Brent crude is down -0.1% at +$55.95 a barrel, while US light crude (WTI) is also down -0.1% at +$52.97.
Investors lingering doubts over the extent of OPEC production cuts, and concerns over the health of the Chinese economy (earlier reported the steepest falls in exports in seven years) should provide a short-term cap for crude prices.
Gold ($1,196.70) has slipped ahead of the US open after hitting a seven-week high in Thursday’s session, as the dollar edged up. Nevertheless, the yellow metal is on track to end higher for a third consecutive week.
Note: Bullion on Thursday touched a high of $1,206.98, its best since Nov. 23.
Also making waves is silver, it hit a high print of $16.92 on Thursday, its best since December 14. The metal is also on track for a third consecutive week of gains.
3. Sovereign yield curves flatten
Sovereign bond markets continue to retrace from their yield highs set in the middle of last month.
The strong correlation between the ‘mighty’ US dollar and US Treasury bond yields continues to stand firm as both are heading lower to close out this week – DXY is almost off -1%, while US yields extend their longest downturn in six-months.
The US 10-year is set to open flat at +2.36%, recovering from yesterday’s six-week low (+2.315%). But it’s down more than -5 bps on the week and around -26 bps (+2.60%) since the Fed raised interest rates in mid-December.
Elsewhere, the yield on Aussie 10-year government debt added +2 bps to +2.68%.
4. The ‘Big’ dollar comes up short on the week
With one week to go before Trump is to be inaugurated as the 45th President of the United States, the USD remains on the defensive, licking its wounds after Trump’s mid-week news conference provided very little insight on his policies.
The EUR/USD continues to hover in the mid-€1.06 in quiet trade as dealers wait for commentary from Canada’s rating agency DBRS report on Italy later today – it's expected to be a close call on a potential downgrade into “junk” status.
TRY ($3.8100) is under pressure again, falling -0.9% after yesterday’s +2.8% surge outright. The currency is down -4.2% this week after touching the lowest point on record. It’s rumored that the CB is implementing measures to force financials to borrow at a higher rate.
In China, the offshore yuan (¥6.8491) has extended its gains for a third day. Apparently China has asked some banks to stop processing cross-border yuan payments until they balance inflows and outflows.
Note: Chinese authorities are stepping up its campaign to curb a record amount of money leaving the country in the local currency.

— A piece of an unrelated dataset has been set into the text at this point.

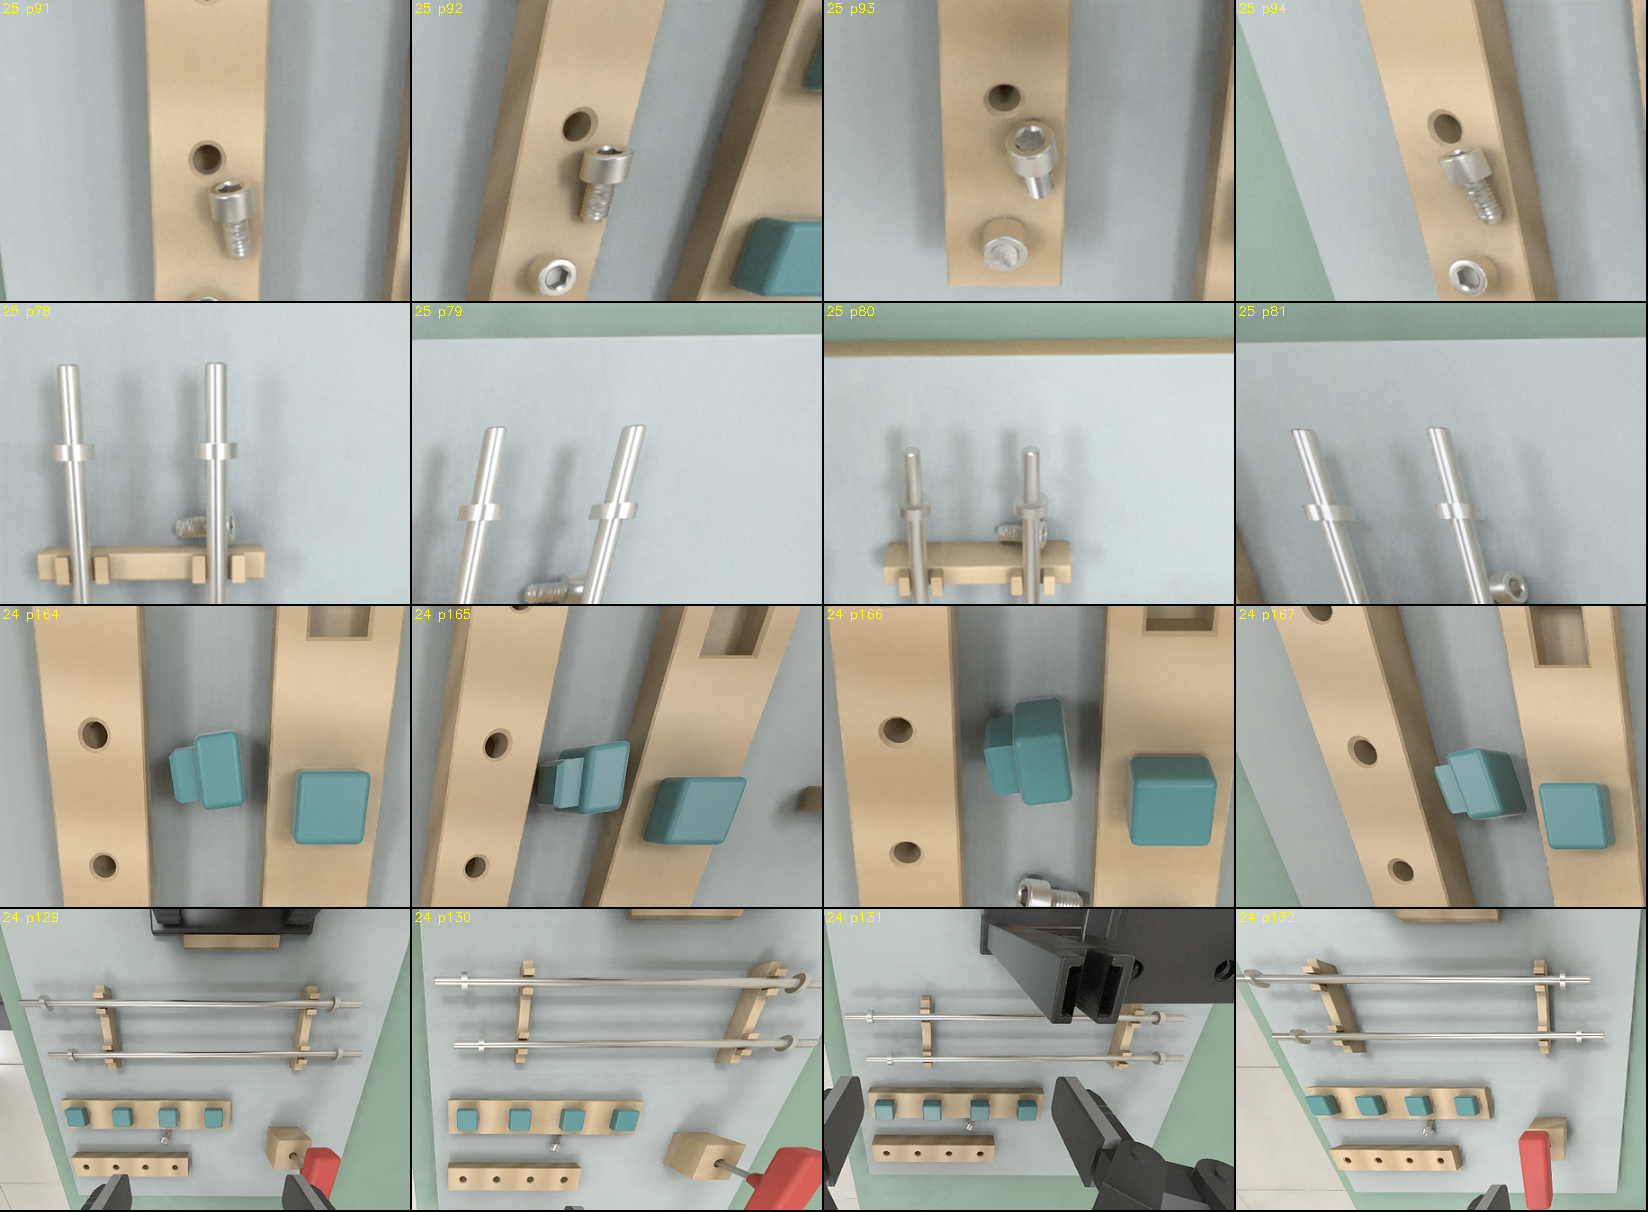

Ahead of the US open, the yen (¥114.60) has taken this week’s gain to +2.1%, the best performance since the end of July.
5. BoK stands pat, cuts growth
Overnight, the Bank of Korea (BoK) left its seven-day Repo Rate (RR) unchanged at +1.25% (as expected) for its eighth straight pause in the current easing cycle.
The decision to keep rates unchanged despite cutting economic-growth forecasts suggests that Korean policy makers considers the current rate levels low enough to support growth.
Futures prices indicate that dealers expect rates to remain on hold for 2017.
Holding pat would also hint that the BoK is concerned about potential capital outflows, especially ahead of extra rate hikes from the Fed.